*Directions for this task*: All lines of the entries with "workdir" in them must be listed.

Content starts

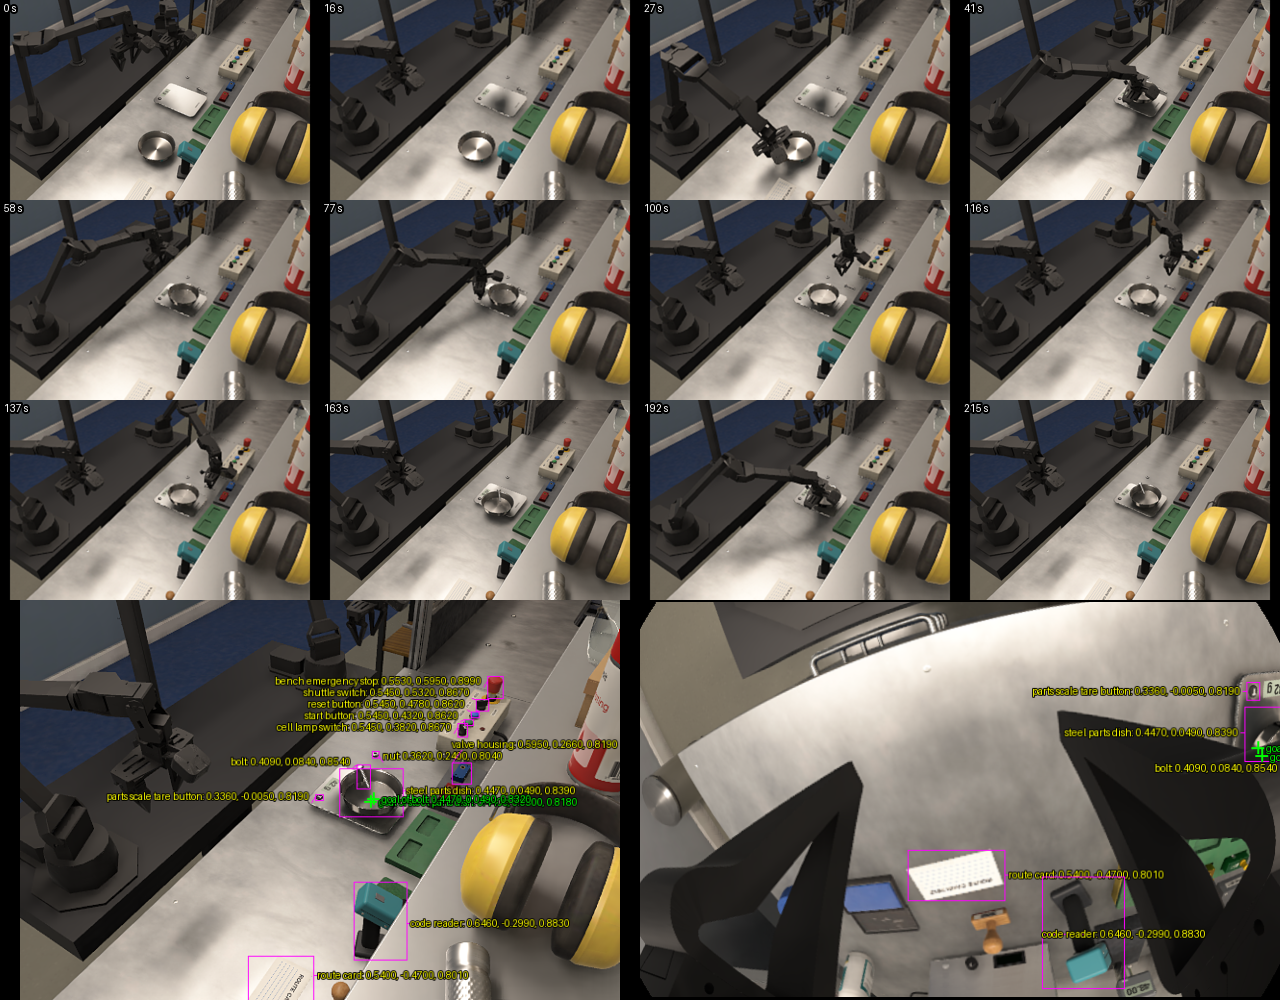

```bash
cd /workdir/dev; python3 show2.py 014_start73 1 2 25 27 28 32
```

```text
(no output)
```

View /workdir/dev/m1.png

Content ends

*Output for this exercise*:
cd /workdir/dev; python3 show2.py 014_start73 1 2 25 27 28 32
View /workdir/dev/m1.png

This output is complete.